They all apologize profusely. Reiterate over and over that it is absolutely unacceptable, disgusting, inappropriate behavior in which the school district has zero tolerance for.

I am assured he has been placed on “leave” while they further “investigate” the situation, including confiscating his computer. The superintendent will be getting involved along with the police officer who is stationed on campus. And, they will call my mom and let her know what has transpired.

I am free to go… and my cell phone is returned to me.

So, I walk out of the office, down the hall, and out to my car.

I just need to go home.

“Thank God I have so many people who support me…” I hear myself say aloud as I close my car door.

to be continued… Part III


By day’s end, I felt relieved to have so many supportive people in my corner. I felt reassured that doing the right thing… is the right thing to do.

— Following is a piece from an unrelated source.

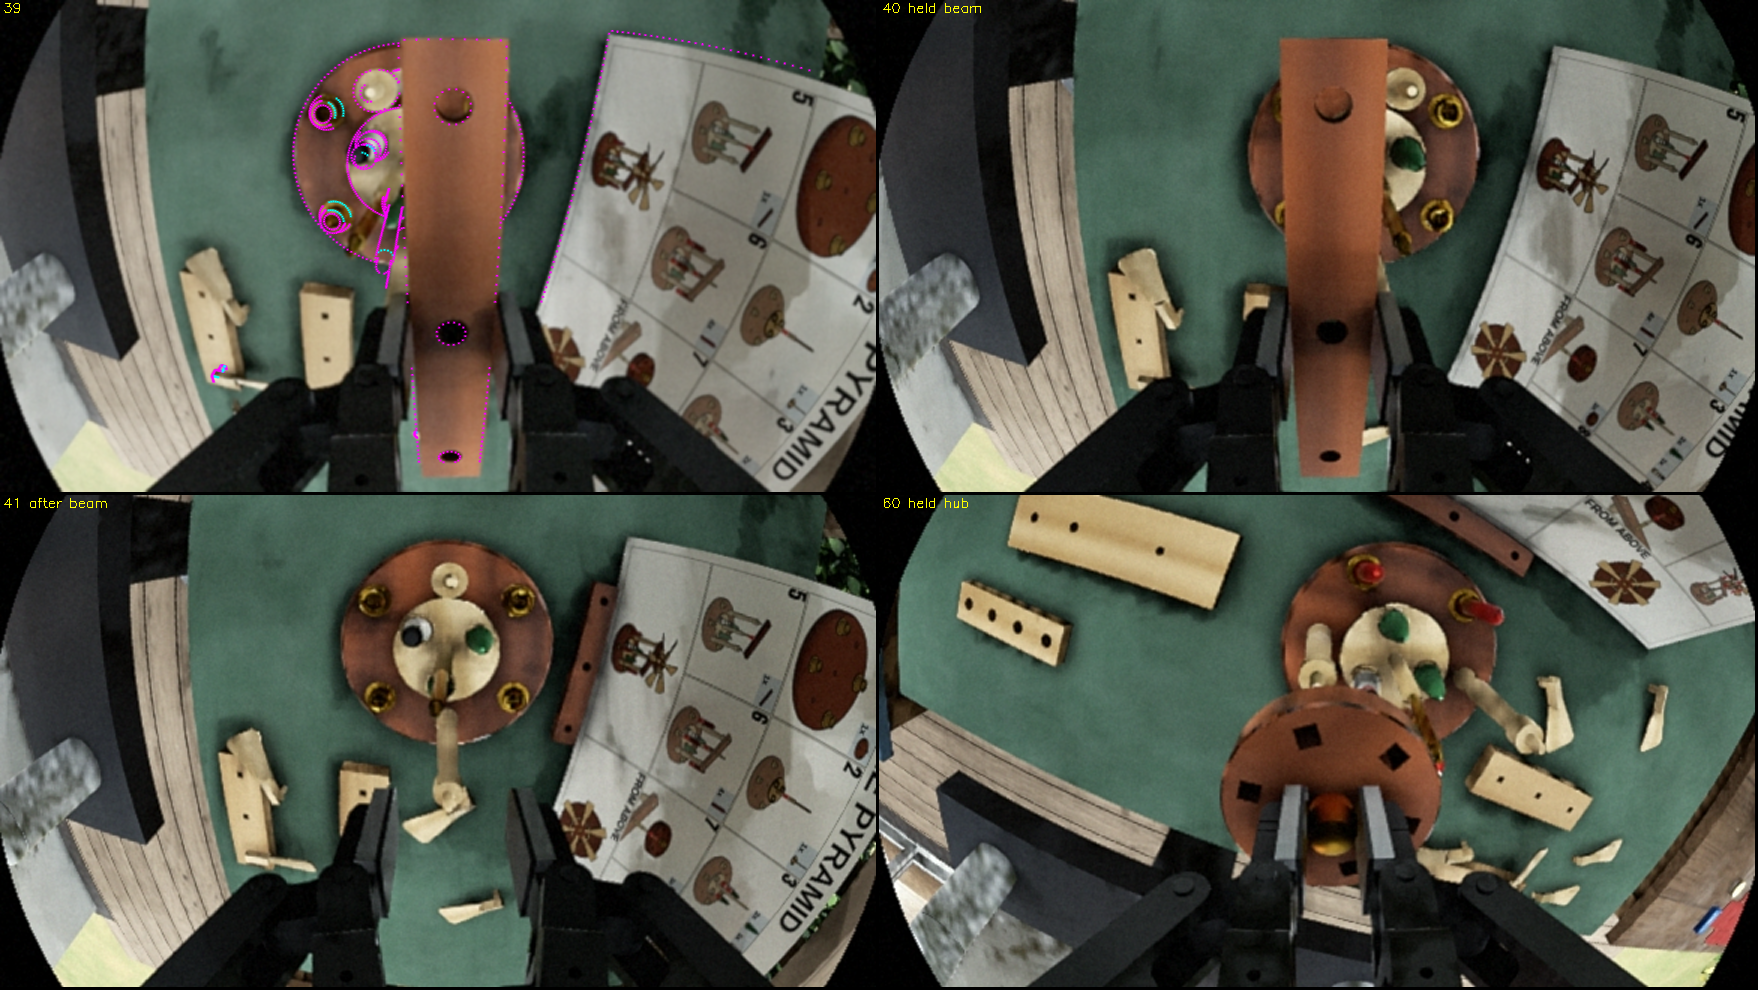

My feelings of doubt and vulnerability were pushed aside as I gained my strength and footing from so many adults assuring me I’d made the right decision. Praising me for my bravery. Thanking me for speaking up so that such behavior could be taken care of.

I felt prepared for whatever rumors kids were already beginning to spread. I was confident within my maturity of knowing I may have to endure some of my peers not understanding the weight or seriousness of the situation.

Although, I was quickly realizing, most of my peers… as well as many other teachers and adults throughout the school… were not in the least bit surprised by this particular teacher’s behavior. It was becoming more and more clear that he had a well-established reputation for being inappropriate.

I sat down with my parents and they assured me I had nothing to worry about. They would take care of it and the school administrators were very aware of the gravity of the situation.

My mom told me I had done my part and there was no reason for me to speak to anyone at school any further about it without her present. She wanted me to get back to being a high school teenager and let the adults adult. She also told school admin not to speak to me in regard to the situation under any circumstance without her permission.

When I returned to school the next day… Every. Single. Thing. was turned upside down.

you did the wrong thing to the right girl: a series

Part I:

The sun is beating on my face. I’m surrounded by Spring cheer. We can smell summer just around the corner.

“90…92…95…” I holler as they run past.

The weekend is near. My girlfriends and I have plans to meet up with a few cute boys.

“115…119…123…”

I have to say, junior year has been one for the books. 17 may be my best year yet.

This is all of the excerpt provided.